Secondo una tradizione africana il pipistrello può assumere un doppio significato: in positivo è immagine della perspicacia (vede nell’oscurità); in negativo raffigura il nemico della luce, lo “stravagante” che fa tutto al rovescio e vede il mondo a testa in giù. In positivo le sue grandi orecchie sono emblema di un udito che tutto capta; in negativo, orribili escrescenze. L’ambiguità della  natura ibrida del nostro chirottero è sottolineata dalla tradizione alchemica dove, a volte, rappresenta l’androgino. E nell’iconografia rinascimentale, in quanto essere volante munito di mammelle, simboleggia la donna feconda. Del resto, il suo antropomorfismo, come nota Roger Caillois, è assai spiccato: presenza di vere mani con pollice opponibile alle altre dita, mammelle pettorali, flusso mestruale periodico, pene libero e pendulo.

In Estremo Oriente il pipistrello è simbolo della fortuna poiché l’deogramma che lo designa, fou, è omofono all’ideogramma che significa fortuna, felicità. La sua immagine accompagna, talvolta, il carattere che indica la longevità e figura sui vestiti del genio della fortuna. Cinque pipistrelli, del resto, raffigurano le cinque fortune: ricchezza, longevità, tranquillità, culto dell virtù (o santità), buona morte. La longevità è richiamata dal fatto che il pipistrello vive nelle caverne – passaggio verso il dominio degli immortali – dove si nutre di concrezioni vivificanti. Niente di strano, quindi, che venga a costituire lui stesso un cibo di immortalità. Ricordiamo ancora che la pratica taoista della “fortificazione del cervello”, simboleggiata dal pipistrello (cervello pesante, testa all’ingiù) comportava anche operazioni di tipo erotico. Non a caso troviamo il pipistrello come componente di droghe dal potere afrodisiaco, virtù che Plinio – cambiando ambiente – riconosceva al sangue dell’animale.
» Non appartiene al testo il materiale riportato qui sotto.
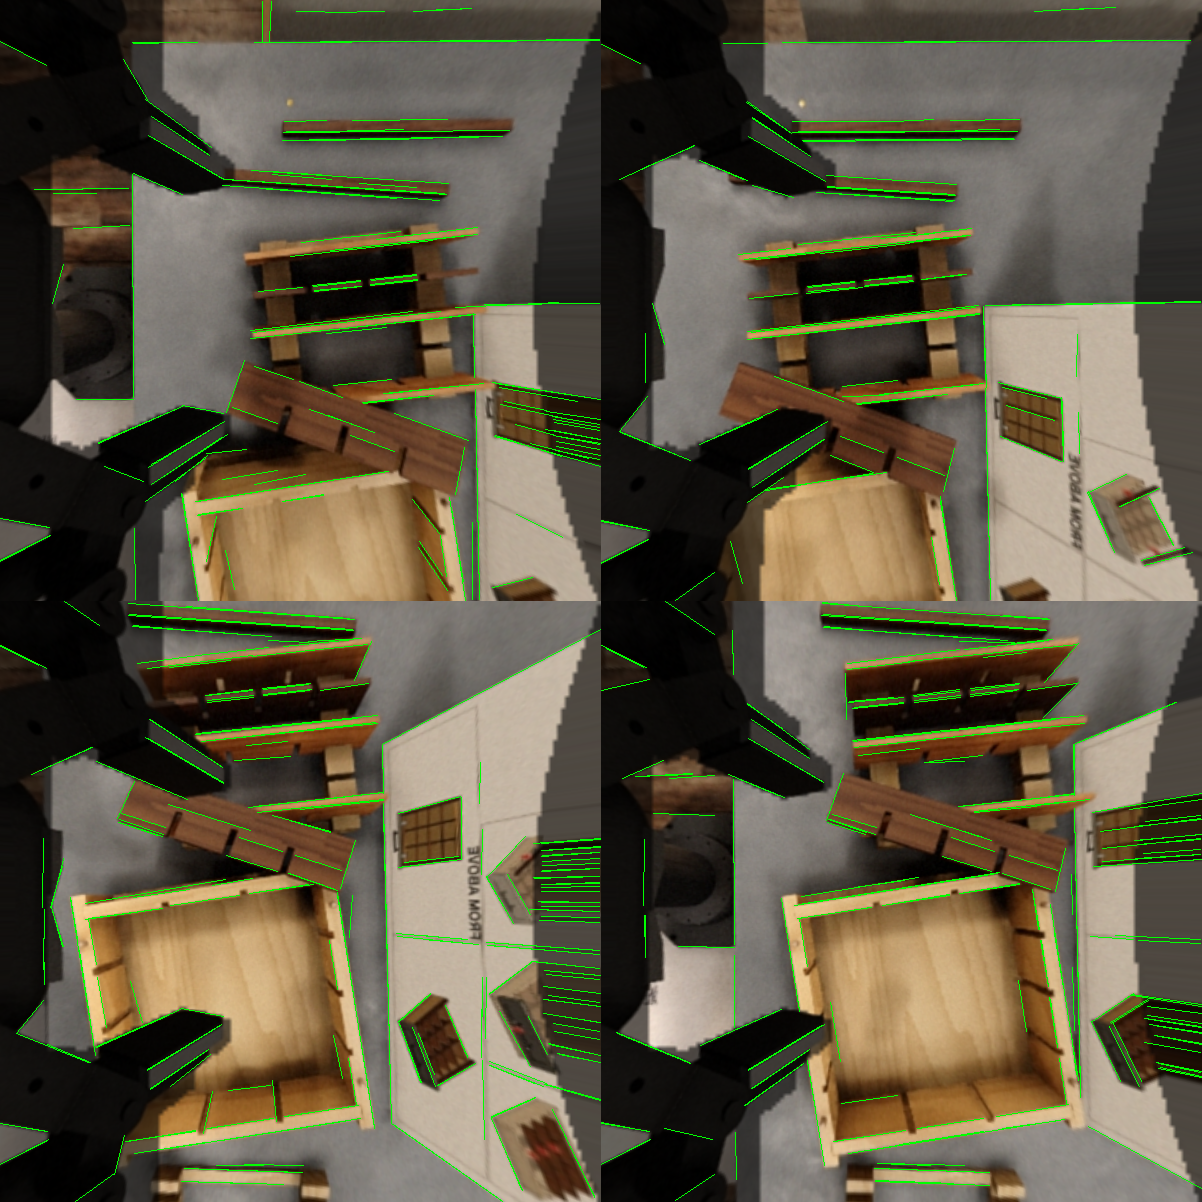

Non si può poi dimenticare il pipistrello vampiro, cioè un morto che esce dalla sua tomba per succhiare il sangue dei vivi (così  come un tipo di pipistrello, detto appunto vampiro, succhia il sangue del bestiame addormentato). La credenza era assai diffusa in Russia, in Polonia, nell’Europa centrale, in Grecia, in Arabia. E la tradizione vuole  che coloro i quali sono stati vittime dei vampiri divengano vampiri a loro volta. A questo punto come non ricordare Dracula il vampiro, di Bram Stocker, portato anche più volte sullo schermo in film non sempre nobilissimi? Quel vampiro che è “sistemato a dovere” solo con un paletto di frassino (o di ontano) confitto nel cuore? Quel Dracula che forse trae origine da un personaggio realmente esistito, il sanguinario voivode valacco Vlad Drakul, vissuto nella seconda metà del quindicesimo secolo?

Un racconto degli indiani Chami, delle Ande colombiane, infine, narra del mitico eroe Aribada che uccide il pipistrello Inka per impadronirsi del suo potere di addormentare le vittime. In effetti, si dice che quando il vampiro vuol mordere un uomo addormentato, per non svegliarlo batta continuamente le ali. E così Ariada si introduce la notte presso le donne addormentate e agita due fazzoletti, uno bianco e uno rosso,  perché continuino a dormire sì che lui possa abusare di esse a loro insaputa.